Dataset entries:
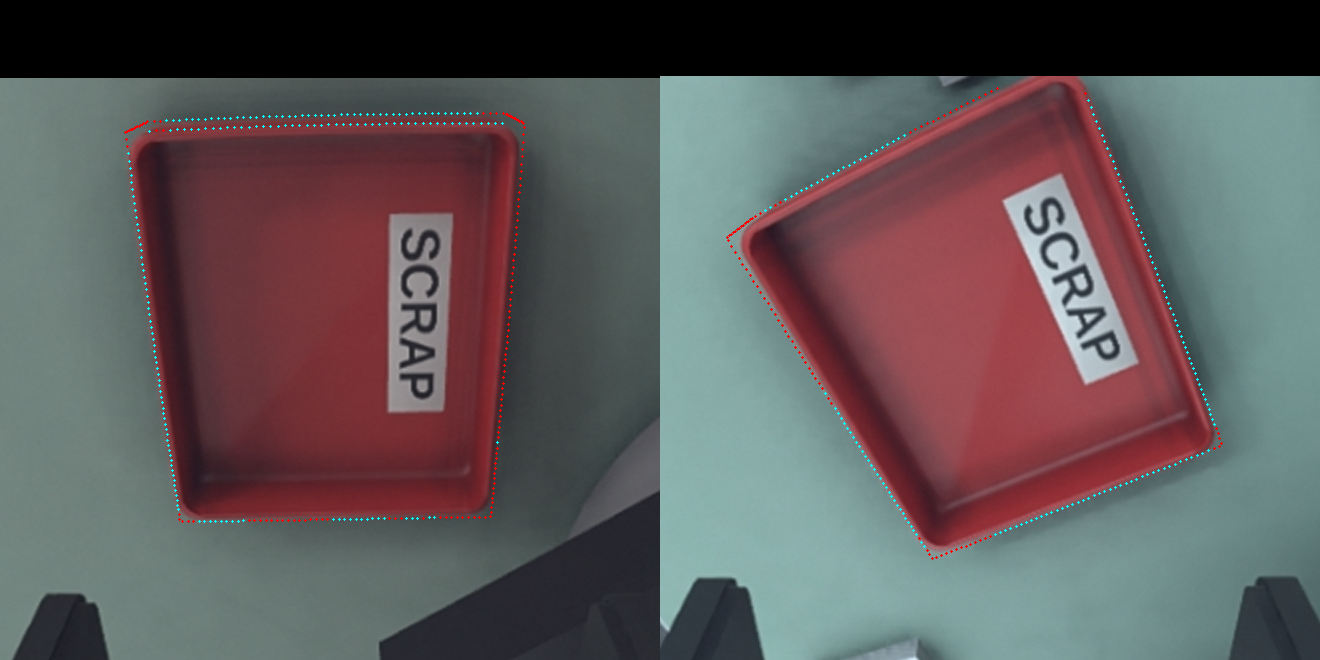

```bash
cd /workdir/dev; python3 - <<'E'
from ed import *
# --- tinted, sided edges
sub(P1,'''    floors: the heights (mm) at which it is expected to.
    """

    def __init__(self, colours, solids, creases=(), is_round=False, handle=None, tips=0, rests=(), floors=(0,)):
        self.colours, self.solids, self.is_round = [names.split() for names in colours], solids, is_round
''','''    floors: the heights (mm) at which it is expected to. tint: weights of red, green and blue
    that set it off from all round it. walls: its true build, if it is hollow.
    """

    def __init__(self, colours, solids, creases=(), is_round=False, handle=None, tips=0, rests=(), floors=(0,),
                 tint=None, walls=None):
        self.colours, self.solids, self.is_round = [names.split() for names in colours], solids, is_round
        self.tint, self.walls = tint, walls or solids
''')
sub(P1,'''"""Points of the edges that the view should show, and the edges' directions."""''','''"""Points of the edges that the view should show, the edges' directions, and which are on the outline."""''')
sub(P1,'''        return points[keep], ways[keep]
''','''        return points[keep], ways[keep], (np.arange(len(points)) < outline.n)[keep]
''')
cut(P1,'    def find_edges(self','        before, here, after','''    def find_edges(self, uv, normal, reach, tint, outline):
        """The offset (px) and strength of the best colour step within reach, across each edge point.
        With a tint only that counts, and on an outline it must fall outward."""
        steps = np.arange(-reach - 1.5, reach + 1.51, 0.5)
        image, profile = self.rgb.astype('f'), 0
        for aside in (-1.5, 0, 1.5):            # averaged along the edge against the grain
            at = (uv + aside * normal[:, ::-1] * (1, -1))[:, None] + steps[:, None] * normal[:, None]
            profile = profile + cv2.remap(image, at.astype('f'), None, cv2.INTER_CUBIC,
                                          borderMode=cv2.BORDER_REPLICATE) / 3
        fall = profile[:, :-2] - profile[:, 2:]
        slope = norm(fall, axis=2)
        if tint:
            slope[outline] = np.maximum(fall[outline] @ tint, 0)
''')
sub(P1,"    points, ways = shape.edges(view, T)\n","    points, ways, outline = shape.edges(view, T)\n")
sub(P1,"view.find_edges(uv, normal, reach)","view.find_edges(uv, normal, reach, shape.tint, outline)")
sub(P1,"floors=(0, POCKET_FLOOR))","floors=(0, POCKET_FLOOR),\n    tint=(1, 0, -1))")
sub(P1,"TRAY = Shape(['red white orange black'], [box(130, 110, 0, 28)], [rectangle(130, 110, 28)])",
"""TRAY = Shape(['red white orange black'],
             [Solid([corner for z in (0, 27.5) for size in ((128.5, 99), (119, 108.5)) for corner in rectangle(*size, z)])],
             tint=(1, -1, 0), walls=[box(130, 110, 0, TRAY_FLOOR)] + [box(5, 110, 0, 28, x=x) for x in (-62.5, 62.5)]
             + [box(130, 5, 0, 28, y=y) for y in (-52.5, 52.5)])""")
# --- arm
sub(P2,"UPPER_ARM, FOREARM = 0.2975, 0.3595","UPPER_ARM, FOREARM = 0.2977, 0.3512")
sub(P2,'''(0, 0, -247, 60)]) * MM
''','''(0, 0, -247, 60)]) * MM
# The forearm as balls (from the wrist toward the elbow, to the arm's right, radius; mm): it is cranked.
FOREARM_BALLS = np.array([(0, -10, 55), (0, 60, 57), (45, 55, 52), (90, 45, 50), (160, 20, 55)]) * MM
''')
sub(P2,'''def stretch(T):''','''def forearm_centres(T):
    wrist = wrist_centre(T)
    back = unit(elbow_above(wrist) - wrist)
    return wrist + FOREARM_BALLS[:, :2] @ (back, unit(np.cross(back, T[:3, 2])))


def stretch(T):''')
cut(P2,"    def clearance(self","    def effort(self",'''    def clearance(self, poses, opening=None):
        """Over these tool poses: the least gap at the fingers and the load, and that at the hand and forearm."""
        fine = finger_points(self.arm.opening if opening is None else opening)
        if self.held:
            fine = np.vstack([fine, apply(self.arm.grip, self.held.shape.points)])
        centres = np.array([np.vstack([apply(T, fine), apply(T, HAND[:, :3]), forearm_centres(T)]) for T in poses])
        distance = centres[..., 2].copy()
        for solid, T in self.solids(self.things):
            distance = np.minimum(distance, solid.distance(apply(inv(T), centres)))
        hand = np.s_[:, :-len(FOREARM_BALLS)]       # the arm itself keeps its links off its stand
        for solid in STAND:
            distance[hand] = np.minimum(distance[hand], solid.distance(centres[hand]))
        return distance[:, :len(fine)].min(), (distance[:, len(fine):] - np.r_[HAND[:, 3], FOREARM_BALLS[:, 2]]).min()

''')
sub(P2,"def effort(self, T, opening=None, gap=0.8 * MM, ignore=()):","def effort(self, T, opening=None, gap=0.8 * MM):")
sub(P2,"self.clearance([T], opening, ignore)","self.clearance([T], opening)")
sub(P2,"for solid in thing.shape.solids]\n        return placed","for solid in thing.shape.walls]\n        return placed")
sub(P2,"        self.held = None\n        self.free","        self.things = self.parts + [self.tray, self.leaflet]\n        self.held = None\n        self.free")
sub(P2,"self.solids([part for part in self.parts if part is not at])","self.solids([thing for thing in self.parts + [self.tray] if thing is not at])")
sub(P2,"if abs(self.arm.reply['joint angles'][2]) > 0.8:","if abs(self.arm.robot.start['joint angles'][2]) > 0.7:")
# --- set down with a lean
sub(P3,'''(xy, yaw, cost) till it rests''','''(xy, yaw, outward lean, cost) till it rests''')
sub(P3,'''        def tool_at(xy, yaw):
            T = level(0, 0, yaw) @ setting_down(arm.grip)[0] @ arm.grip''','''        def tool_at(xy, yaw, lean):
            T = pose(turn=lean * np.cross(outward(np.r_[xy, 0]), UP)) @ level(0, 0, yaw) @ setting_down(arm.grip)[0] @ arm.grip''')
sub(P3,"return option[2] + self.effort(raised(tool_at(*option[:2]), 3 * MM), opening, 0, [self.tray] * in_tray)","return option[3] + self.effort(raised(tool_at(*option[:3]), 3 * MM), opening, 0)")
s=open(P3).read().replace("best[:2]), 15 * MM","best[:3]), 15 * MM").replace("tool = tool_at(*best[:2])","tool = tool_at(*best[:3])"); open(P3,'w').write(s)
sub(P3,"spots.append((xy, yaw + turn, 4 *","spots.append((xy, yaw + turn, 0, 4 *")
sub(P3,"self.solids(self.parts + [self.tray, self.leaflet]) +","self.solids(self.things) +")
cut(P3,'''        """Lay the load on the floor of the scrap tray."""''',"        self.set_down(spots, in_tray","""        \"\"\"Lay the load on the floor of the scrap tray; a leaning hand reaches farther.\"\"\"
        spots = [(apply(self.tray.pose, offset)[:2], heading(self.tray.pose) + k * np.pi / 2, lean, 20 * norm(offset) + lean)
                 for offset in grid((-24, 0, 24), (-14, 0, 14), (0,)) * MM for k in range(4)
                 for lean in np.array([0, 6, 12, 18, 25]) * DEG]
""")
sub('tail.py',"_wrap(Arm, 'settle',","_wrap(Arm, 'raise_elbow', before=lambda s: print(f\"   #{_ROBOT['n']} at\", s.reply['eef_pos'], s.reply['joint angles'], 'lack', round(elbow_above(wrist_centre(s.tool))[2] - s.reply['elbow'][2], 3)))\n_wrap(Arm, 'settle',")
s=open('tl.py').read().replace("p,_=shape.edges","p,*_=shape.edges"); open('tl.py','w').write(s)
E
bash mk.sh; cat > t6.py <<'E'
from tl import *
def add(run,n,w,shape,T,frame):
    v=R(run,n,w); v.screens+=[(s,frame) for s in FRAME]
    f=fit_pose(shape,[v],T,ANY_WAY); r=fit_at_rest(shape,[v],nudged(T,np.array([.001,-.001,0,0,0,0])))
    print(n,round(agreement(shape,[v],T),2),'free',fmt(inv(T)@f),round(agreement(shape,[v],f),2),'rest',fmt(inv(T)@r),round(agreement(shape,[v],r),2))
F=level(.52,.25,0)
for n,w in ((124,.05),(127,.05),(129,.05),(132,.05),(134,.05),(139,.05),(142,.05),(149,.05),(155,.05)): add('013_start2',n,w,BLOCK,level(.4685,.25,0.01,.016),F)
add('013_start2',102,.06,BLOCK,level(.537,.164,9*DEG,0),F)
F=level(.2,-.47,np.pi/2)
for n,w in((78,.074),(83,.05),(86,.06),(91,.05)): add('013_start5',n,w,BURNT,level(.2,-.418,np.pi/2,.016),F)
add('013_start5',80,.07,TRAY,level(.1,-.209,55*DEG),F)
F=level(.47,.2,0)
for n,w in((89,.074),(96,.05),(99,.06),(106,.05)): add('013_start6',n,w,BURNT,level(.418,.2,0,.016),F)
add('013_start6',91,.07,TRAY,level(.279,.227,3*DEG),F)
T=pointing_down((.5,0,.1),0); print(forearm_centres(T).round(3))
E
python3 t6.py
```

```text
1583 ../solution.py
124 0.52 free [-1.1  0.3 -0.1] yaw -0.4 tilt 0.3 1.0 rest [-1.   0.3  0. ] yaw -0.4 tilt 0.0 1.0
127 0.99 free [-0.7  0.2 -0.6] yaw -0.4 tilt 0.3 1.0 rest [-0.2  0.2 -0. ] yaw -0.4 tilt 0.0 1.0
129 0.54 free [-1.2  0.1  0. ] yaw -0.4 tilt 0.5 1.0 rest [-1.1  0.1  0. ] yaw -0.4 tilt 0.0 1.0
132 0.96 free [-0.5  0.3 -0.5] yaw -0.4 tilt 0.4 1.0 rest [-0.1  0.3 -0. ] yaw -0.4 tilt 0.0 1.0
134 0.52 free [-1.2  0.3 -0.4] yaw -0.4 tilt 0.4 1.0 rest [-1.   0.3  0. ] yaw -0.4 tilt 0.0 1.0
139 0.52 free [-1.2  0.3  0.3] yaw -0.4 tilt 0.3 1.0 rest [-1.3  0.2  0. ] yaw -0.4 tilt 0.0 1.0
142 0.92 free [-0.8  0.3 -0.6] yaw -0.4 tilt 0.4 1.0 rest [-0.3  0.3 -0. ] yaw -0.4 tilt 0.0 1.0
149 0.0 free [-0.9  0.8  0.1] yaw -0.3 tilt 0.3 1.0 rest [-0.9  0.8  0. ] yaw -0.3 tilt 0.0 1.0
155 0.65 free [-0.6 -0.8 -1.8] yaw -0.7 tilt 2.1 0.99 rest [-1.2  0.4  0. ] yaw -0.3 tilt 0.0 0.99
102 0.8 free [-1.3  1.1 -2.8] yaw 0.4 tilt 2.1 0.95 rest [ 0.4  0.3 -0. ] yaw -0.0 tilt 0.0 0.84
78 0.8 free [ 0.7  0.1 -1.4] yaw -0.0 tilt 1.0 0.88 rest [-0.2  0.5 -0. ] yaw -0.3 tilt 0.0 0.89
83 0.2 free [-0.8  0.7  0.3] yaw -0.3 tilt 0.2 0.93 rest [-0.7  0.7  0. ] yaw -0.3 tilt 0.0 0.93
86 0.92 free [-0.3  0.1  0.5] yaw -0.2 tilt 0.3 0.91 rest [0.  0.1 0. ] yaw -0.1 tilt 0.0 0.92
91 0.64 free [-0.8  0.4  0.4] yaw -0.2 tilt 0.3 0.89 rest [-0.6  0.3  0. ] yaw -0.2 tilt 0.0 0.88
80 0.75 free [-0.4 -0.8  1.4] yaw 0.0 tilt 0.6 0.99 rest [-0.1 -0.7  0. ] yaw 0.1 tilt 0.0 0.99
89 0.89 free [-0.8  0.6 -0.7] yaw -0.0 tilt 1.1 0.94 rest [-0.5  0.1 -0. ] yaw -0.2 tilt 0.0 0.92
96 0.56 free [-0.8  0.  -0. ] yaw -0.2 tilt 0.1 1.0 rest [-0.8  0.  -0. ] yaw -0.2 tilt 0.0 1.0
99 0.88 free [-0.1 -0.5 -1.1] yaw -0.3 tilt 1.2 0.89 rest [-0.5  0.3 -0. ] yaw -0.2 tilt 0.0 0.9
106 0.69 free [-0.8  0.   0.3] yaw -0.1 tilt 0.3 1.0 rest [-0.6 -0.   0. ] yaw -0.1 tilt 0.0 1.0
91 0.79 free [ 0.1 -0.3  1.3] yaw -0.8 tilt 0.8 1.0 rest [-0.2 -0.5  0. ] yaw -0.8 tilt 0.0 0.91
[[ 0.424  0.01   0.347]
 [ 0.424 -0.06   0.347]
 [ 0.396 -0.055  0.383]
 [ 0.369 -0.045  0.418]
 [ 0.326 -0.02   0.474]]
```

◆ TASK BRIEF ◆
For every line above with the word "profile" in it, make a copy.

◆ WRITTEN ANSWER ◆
        image, profile = self.rgb.astype('f'), 0
            profile = profile + cv2.remap(image, at.astype('f'), None, cv2.INTER_CUBIC,
        fall = profile[:, :-2] - profile[:, 2:]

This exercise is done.